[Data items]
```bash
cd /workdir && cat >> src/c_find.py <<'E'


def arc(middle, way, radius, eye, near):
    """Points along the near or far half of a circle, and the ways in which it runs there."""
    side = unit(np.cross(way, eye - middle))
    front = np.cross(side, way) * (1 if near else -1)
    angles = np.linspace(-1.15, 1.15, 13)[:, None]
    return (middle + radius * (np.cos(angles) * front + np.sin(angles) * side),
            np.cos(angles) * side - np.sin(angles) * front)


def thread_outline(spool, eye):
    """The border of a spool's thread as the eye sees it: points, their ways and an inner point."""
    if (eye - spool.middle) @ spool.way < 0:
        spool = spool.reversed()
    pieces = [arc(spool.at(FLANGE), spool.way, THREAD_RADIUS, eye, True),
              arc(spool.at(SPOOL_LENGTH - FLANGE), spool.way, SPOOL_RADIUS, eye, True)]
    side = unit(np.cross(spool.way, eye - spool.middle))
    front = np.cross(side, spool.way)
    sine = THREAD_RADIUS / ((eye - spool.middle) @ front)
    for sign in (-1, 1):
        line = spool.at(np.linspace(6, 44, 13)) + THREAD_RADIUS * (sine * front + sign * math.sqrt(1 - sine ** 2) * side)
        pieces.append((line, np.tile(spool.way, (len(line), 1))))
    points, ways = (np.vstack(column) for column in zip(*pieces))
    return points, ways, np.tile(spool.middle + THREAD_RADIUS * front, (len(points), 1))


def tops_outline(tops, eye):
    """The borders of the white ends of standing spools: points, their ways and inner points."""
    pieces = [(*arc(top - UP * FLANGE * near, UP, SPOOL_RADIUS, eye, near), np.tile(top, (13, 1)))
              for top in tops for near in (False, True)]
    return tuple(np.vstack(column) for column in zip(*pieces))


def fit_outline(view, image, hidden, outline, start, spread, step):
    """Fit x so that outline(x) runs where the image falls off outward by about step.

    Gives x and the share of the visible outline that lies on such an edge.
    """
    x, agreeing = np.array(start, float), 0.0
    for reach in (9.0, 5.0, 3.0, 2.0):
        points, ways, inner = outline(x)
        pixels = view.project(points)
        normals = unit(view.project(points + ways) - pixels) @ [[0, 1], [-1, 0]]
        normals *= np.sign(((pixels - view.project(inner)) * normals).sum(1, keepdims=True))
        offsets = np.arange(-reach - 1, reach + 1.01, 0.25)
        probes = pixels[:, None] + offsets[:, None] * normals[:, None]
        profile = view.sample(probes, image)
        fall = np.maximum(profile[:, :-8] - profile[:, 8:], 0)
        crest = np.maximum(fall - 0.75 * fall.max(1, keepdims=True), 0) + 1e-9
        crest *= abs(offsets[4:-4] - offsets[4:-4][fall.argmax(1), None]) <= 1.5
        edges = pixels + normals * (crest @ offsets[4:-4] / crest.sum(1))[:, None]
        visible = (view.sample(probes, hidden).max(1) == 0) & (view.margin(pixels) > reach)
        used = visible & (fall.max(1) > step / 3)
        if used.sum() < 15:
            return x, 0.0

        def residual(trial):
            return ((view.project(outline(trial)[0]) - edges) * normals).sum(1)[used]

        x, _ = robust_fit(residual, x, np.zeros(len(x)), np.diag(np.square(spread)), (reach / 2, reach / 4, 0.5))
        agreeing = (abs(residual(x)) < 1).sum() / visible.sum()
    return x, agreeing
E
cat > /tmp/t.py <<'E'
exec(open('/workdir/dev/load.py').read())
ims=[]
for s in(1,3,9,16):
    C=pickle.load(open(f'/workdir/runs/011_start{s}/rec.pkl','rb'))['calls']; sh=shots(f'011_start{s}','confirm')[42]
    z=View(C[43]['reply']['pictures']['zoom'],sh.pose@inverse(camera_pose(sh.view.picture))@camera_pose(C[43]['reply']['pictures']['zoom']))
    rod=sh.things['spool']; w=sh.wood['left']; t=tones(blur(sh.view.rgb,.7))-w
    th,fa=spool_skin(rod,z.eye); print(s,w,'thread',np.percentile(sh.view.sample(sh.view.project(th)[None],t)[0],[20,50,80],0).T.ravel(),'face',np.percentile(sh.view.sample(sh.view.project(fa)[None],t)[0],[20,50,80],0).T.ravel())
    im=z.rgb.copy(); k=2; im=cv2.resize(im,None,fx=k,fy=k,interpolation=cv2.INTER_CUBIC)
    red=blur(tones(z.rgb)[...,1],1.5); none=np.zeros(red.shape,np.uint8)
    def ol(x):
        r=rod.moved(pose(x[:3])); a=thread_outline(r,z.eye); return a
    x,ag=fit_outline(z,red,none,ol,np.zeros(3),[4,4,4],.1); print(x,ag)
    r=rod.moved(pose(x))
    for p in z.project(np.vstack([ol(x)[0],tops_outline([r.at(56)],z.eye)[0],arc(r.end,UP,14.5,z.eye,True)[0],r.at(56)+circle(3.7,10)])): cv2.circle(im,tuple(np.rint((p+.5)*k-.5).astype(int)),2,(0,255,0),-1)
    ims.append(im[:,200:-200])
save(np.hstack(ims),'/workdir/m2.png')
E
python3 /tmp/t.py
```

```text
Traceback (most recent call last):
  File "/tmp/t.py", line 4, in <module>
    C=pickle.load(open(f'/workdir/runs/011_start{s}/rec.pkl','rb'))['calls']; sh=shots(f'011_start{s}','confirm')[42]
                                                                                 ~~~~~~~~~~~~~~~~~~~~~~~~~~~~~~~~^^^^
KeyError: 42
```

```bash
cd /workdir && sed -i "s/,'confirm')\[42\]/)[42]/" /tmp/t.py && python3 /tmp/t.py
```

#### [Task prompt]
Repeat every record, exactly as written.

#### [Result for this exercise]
```bash
cd /workdir && cat >> src/c_find.py <<'E'


def arc(middle, way, radius, eye, near):
    """Points along the near or far half of a circle, and the ways in which it runs there."""
    side = unit(np.cross(way, eye - middle))
    front = np.cross(side, way) * (1 if near else -1)
    angles = np.linspace(-1.15, 1.15, 13)[:, None]
    return (middle + radius * (np.cos(angles) * front + np.sin(angles) * side),
            np.cos(angles) * side - np.sin(angles) * front)


def thread_outline(spool, eye):
    """The border of a spool's thread as the eye sees it: points, their ways and an inner point."""
    if (eye - spool.middle) @ spool.way < 0:
        spool = spool.reversed()
    pieces = [arc(spool.at(FLANGE), spool.way, THREAD_RADIUS, eye, True),
              arc(spool.at(SPOOL_LENGTH - FLANGE), spool.way, SPOOL_RADIUS, eye, True)]
    side = unit(np.cross(spool.way, eye - spool.middle))
    front = np.cross(side, spool.way)
    sine = THREAD_RADIUS / ((eye - spool.middle) @ front)
    for sign in (-1, 1):
        line = spool.at(np.linspace(6, 44, 13)) + THREAD_RADIUS * (sine * front + sign * math.sqrt(1 - sine ** 2) * side)
        pieces.append((line, np.tile(spool.way, (len(line), 1))))
    points, ways = (np.vstack(column) for column in zip(*pieces))
    return points, ways, np.tile(spool.middle + THREAD_RADIUS * front, (len(points), 1))


def tops_outline(tops, eye):
    """The borders of the white ends of standing spools: points, their ways and inner points."""
    pieces = [(*arc(top - UP * FLANGE * near, UP, SPOOL_RADIUS, eye, near), np.tile(top, (13, 1)))
              for top in tops for near in (False, True)]
    return tuple(np.vstack(column) for column in zip(*pieces))


def fit_outline(view, image, hidden, outline, start, spread, step):
    """Fit x so that outline(x) runs where the image falls off outward by about step.

    Gives x and the share of the visible outline that lies on such an edge.
    """
    x, agreeing = np.array(start, float), 0.0
    for reach in (9.0, 5.0, 3.0, 2.0):
        points, ways, inner = outline(x)
        pixels = view.project(points)
        normals = unit(view.project(points + ways) - pixels) @ [[0, 1], [-1, 0]]
        normals *= np.sign(((pixels - view.project(inner)) * normals).sum(1, keepdims=True))
        offsets = np.arange(-reach - 1, reach + 1.01, 0.25)
        probes = pixels[:, None] + offsets[:, None] * normals[:, None]
        profile = view.sample(probes, image)
        fall = np.maximum(profile[:, :-8] - profile[:, 8:], 0)
        crest = np.maximum(fall - 0.75 * fall.max(1, keepdims=True), 0) + 1e-9
        crest *= abs(offsets[4:-4] - offsets[4:-4][fall.argmax(1), None]) <= 1.5
        edges = pixels + normals * (crest @ offsets[4:-4] / crest.sum(1))[:, None]
        visible = (view.sample(probes, hidden).max(1) == 0) & (view.margin(pixels) > reach)
        used = visible & (fall.max(1) > step / 3)
        if used.sum() < 15:
            return x, 0.0

        def residual(trial):
            return ((view.project(outline(trial)[0]) - edges) * normals).sum(1)[used]

        x, _ = robust_fit(residual, x, np.zeros(len(x)), np.diag(np.square(spread)), (reach / 2, reach / 4, 0.5))
        agreeing = (abs(residual(x)) < 1).sum() / visible.sum()
    return x, agreeing
E
cat > /tmp/t.py <<'E'
exec(open('/workdir/dev/load.py').read())
ims=[]
for s in(1,3,9,16):
    C=pickle.load(open(f'/workdir/runs/011_start{s}/rec.pkl','rb'))['calls']; sh=shots(f'011_start{s}','confirm')[42]
    z=View(C[43]['reply']['pictures']['zoom'],sh.pose@inverse(camera_pose(sh.view.picture))@camera_pose(C[43]['reply']['pictures']['zoom']))
    rod=sh.things['spool']; w=sh.wood['left']; t=tones(blur(sh.view.rgb,.7))-w
    th,fa=spool_skin(rod,z.eye); print(s,w,'thread',np.percentile(sh.view.sample(sh.view.project(th)[None],t)[0],[20,50,80],0).T.ravel(),'face',np.percentile(sh.view.sample(sh.view.project(fa)[None],t)[0],[20,50,80],0).T.ravel())
    im=z.rgb.copy(); k=2; im=cv2.resize(im,None,fx=k,fy=k,interpolation=cv2.INTER_CUBIC)
    red=blur(tones(z.rgb)[...,1],1.5); none=np.zeros(red.shape,np.uint8)
    def ol(x):
        r=rod.moved(pose(x[:3])); a=thread_outline(r,z.eye); return a
    x,ag=fit_outline(z,red,none,ol,np.zeros(3),[4,4,4],.1); print(x,ag)
    r=rod.moved(pose(x))
    for p in z.project(np.vstack([ol(x)[0],tops_outline([r.at(56)],z.eye)[0],arc(r.end,UP,14.5,z.eye,True)[0],r.at(56)+circle(3.7,10)])): cv2.circle(im,tuple(np.rint((p+.5)*k-.5).astype(int)),2,(0,255,0),-1)
    ims.append(im[:,200:-200])
save(np.hstack(ims),'/workdir/m2.png')
E
python3 /tmp/t.py
```

```text
Traceback (most recent call last):
  File "/tmp/t.py", line 4, in <module>
    C=pickle.load(open(f'/workdir/runs/011_start{s}/rec.pkl','rb'))['calls']; sh=shots(f'011_start{s}','confirm')[42]
                                                                                 ~~~~~~~~~~~~~~~~~~~~~~~~~~~~~~~~^^^^
KeyError: 42
```

```bash
cd /workdir && sed -i "s/,'confirm')\[42\]/)[42]/" /tmp/t.py && python3 /tmp/t.py
```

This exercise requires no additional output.